Гугон Фальканд по поводу упомянутой мастерской сообщает, что ее ткани отличаются большим разнообразием, как по плотности, так и по цвету и рисунку: тут и переливающийся ярким красным цветом диародон, и успокаивающий глаз своим зеленоватым отливом диапистос, и усеянный кругообразными орнаментами эксарентасма, и дорогие шелковые материи с затканными в них золотыми украшениями, сливающимися с блеском вставок из драгоценных камней и жем╜чуга, из последних составляют самые изящные узоры; их либо оправляют золотом, либо, просверлив, нанизывают и нашивают. Изысканный вкус и отменное мастерство ремесленных людей таковы, что в этой мастерской были заказаны и изготовлены коронационные облачения для императоров германских, которых там довольно многочисленное число, так что Отель де Тираз обеспечен богатыми заказами на многое время вперед и не испытывает недостатка в доходах, радуя благополучием короля Рожера. Уверенность же в собственном мастерстве, равно как и самомнение, и себялюбие мастеров Отеля таковы, что они почитают подходящим прямо на королевском одеянии на ткани выткать в узоре материи свои презренные имена, название места, где были сделаны ткани, и иногда даже имя заказавшего работу лица, что делается весьма редко.

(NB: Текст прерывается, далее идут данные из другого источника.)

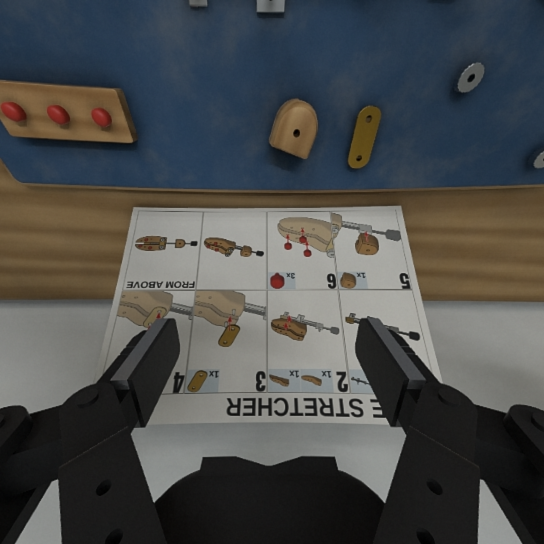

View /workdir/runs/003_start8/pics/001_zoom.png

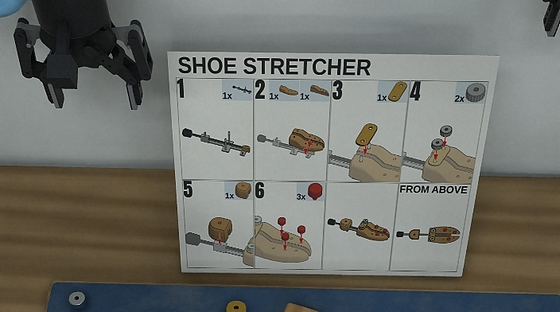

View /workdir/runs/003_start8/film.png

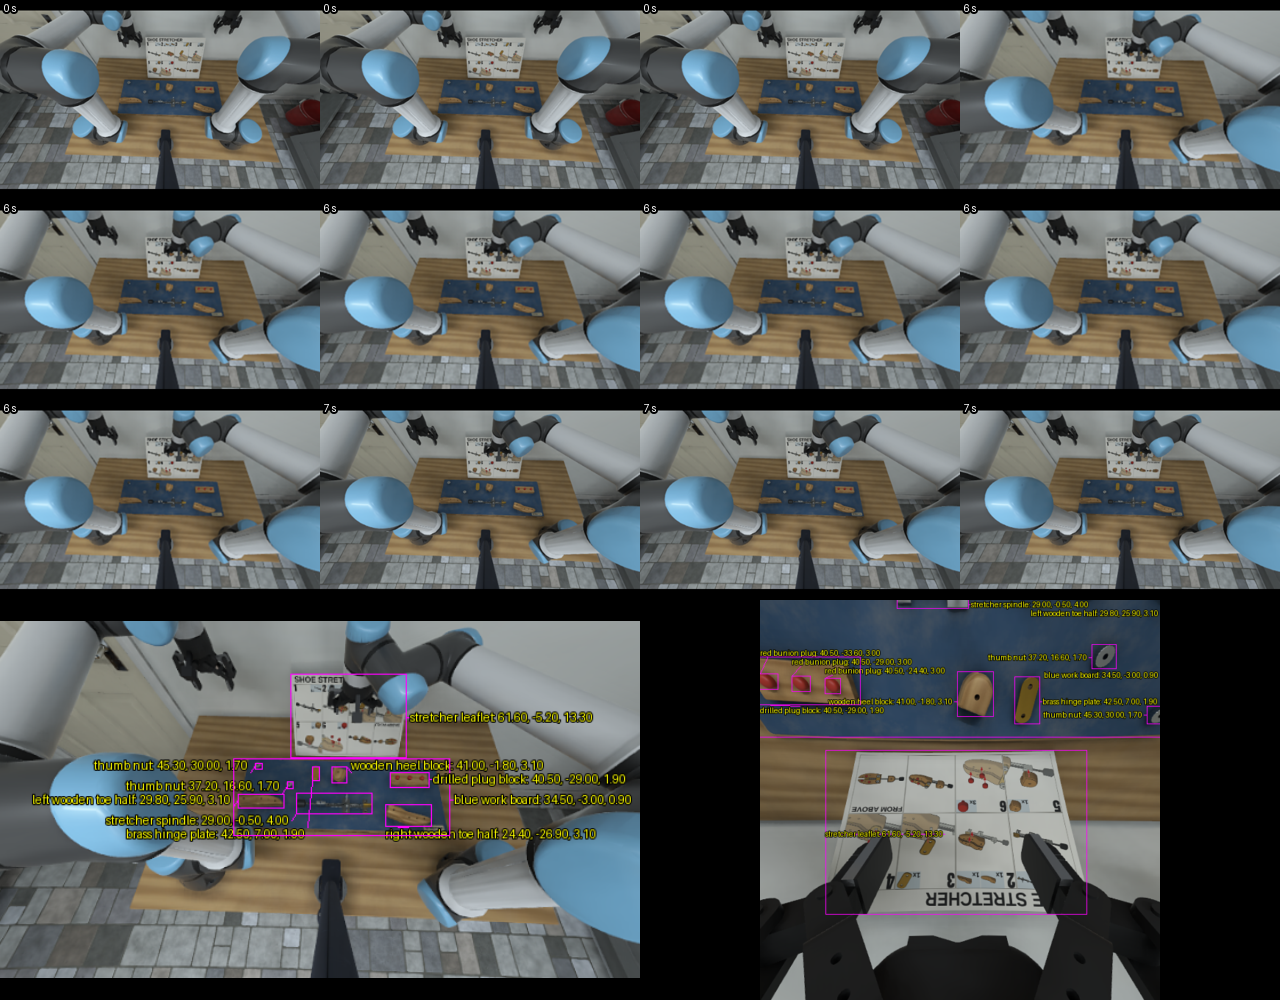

Аббасиды же, наследники халифа, что наследовал в свою очередь самому пророку Мухаммеду, ко владычеству своему приступив и власть утвердив по всей Персии, всю роскошь своего двора и хранилище имения своего поместили в Багдаде, а сиятельный и просвещенный халиф Гарун-аль-Рашид перенес все достояние, и двор свой, и людей своих, и визирей, и воинов, и служителей в Ракку, который город он любил и превыше других всех почитал, и стала Ракка роскошнейшим из роскошных мест. И мне самому довелось быть в каждом из этих мест, о чем могу свидетельствовать определенно и беспристрастно – если и есть земле в каком неведомом месте средоточие богатства и самой изысканной роскоши, то это место не идет ни в какое сравнение с персидским Багдадом.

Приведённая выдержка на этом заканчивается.